Hace un mes se publicó en Tonos Digital, una de las revistas de los de mi gremio, el Diario inédito de un sacerdote obrero ciudarrealeño precursor de la Teología de la Liberación nacido en Valenzuela de Calatrava en 1917. Bajo el título que señalo, narraba las experiencias de un seminarista reclutado a la fuerza en el ejército republicano durante los primeros momentos de la contienda en la misma Ciudad Real. El texto está redactado a lápiz, con las numerosas lagunas producidas por las urgencias de una vida a salto de mata natural en la guerra, por las carencias de todo tipo y por la impertinente vigilancia de los comisarios políticos y resulta un documento histórico de primer orden al menos para nosotros, coterráneos del personaje, pero además deslumbra por algunos pasajes de su estilo y por la inteligencia que emana del texto, escrito por un muchacho de apenas diecinueve años.
El mérito de haberlo descubierto es de una investigadora, Basilisa López García, que encontró el manuscrito en el archivo de la Comisión General de la HOAC o Hermandad Obrera de Acción Católica, un organismo fundado en 1946 por el laico Guillermo Rovirosa y, a partir de 1954, el sacerdote manchego Tomás Malagón, cuyo papel fue fundamental para la reconstrucción de los sindicatos clandestinos CC. OO. y USO. De la importancia de Tomás Malagón, un sacerdote que estudió a los clásicos del Marxismo mientras permanecía acantonado como oficial de comunicaciones en el observatorio meteorológico de las Alpujarras, poco cabe dudar. Bastará señalar que Gustavo Gutiérrez, padre de la teología de la liberación en Iberoamérica, afirmó que “empezó a interesarse por un nuevo talante espiritual y teológico a partir de la solidaridad con el pobre, en un cursillo que recibió en Irún dado por Malagón y Rovirosa”. Tomás Malagón fue encargado del Instituto Superior de Cultura Religiosa en Madrid (1964-74) y enseñó en el Centro de Estudios Teológicos de Sevilla, confundó la Editorial ZYX, fundó y desarrolló el Colegio Escuela-Equipo en Madrid, participó en la formación de FRATER y mujeres de AC y en 1980, poco antes de morir, creó el Movimiento Cultural Cristiano.
Tomás escribe «por el desahogo de los sentimientos que hacían producir en mí las espinas de aquel ambiente» y un «deseo incontenible de sacar de nosotros nuestras alegrías o nuestras penas para depositarlas en ese inmenso tesoro en que las alegrías y las lágrimas de la Humanidad se van almacenando y que constituye su patrimonio y su historia». Cree que sus escritos son puro subjetivismo, impresiones de un alma que solo puede confiarse a sí misma.
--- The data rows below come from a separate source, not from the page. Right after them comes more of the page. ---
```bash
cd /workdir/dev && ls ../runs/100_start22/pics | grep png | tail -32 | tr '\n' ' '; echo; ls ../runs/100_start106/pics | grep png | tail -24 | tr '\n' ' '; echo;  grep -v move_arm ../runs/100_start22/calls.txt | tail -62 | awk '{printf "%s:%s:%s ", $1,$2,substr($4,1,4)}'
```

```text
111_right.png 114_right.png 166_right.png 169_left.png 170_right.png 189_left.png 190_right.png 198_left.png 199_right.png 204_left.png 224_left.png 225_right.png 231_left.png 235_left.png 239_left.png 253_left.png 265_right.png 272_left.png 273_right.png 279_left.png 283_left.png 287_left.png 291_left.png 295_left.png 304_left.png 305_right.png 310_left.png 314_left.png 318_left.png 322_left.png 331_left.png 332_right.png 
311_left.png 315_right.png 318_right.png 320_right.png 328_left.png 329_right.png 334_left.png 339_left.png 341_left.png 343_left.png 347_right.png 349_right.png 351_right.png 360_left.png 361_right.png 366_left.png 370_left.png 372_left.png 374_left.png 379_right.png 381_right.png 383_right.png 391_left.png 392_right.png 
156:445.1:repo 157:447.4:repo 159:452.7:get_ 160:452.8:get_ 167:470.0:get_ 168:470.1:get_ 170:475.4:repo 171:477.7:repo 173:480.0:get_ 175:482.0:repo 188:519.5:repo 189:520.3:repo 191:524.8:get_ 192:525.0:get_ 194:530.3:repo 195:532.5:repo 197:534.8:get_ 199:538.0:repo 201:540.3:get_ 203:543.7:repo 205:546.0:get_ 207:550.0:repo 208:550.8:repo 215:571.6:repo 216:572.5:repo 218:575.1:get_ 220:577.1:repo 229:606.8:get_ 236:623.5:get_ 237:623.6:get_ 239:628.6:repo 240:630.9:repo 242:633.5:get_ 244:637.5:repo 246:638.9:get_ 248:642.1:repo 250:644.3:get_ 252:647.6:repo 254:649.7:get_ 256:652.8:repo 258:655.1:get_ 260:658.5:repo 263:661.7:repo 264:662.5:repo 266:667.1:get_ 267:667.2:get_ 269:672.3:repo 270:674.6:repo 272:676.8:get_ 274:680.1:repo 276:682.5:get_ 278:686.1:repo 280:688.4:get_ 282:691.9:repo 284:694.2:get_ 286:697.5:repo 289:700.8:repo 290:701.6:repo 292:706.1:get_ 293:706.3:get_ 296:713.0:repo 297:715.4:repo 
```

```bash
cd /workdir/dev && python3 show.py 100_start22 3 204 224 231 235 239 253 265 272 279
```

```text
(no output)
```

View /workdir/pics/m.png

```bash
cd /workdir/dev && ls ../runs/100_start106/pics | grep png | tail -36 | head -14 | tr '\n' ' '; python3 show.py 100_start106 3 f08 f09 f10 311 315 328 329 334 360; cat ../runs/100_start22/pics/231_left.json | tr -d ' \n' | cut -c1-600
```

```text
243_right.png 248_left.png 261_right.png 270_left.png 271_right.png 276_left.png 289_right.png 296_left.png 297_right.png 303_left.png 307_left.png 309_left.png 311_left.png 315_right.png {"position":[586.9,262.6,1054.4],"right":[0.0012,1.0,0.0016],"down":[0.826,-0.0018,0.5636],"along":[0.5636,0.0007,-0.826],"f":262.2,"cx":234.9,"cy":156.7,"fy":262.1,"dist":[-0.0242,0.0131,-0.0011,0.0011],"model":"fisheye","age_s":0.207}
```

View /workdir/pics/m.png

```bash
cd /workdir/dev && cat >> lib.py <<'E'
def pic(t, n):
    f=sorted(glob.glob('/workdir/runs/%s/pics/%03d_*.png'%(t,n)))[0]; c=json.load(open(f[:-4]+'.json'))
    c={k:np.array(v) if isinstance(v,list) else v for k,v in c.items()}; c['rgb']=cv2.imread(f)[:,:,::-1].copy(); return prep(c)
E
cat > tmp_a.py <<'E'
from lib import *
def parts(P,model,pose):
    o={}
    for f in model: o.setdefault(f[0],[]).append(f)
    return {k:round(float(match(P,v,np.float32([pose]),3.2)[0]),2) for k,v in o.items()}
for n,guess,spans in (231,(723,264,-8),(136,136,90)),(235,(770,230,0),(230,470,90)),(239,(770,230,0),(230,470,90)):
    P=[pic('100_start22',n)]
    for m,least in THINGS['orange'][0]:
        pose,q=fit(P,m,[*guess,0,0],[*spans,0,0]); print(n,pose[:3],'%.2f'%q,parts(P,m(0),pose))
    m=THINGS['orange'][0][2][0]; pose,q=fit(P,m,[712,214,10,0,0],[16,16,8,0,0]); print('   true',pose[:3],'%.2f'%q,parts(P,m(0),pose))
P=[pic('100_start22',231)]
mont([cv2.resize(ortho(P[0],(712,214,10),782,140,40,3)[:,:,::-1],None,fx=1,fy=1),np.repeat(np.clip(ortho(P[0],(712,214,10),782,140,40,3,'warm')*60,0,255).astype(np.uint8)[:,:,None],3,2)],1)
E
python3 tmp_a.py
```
Todos recordamos aquella catástrofe que partió en dos nuestra vida. En toda España ardía la guerra. En una parte de España había guerra y persecución: ser españoles, creyentes, pensar. Contra todo esto en nombre de la libertad, se imponía la tiranía del fusil y de la dinamita para el cuerpo; la tiranía de la propaganda y la mentira para el alma: propaganda y mentira, la misma cosa. Yo sentía mi odio y un aborrecimiento terrible hacia la propaganda que en forma de frases estaba constantemente frente a nuestros ojos y a nuestros oídos en la más abierta contradicción con la realidad que todos tocábamos y sentíamos con dolor de carne y de espíritu.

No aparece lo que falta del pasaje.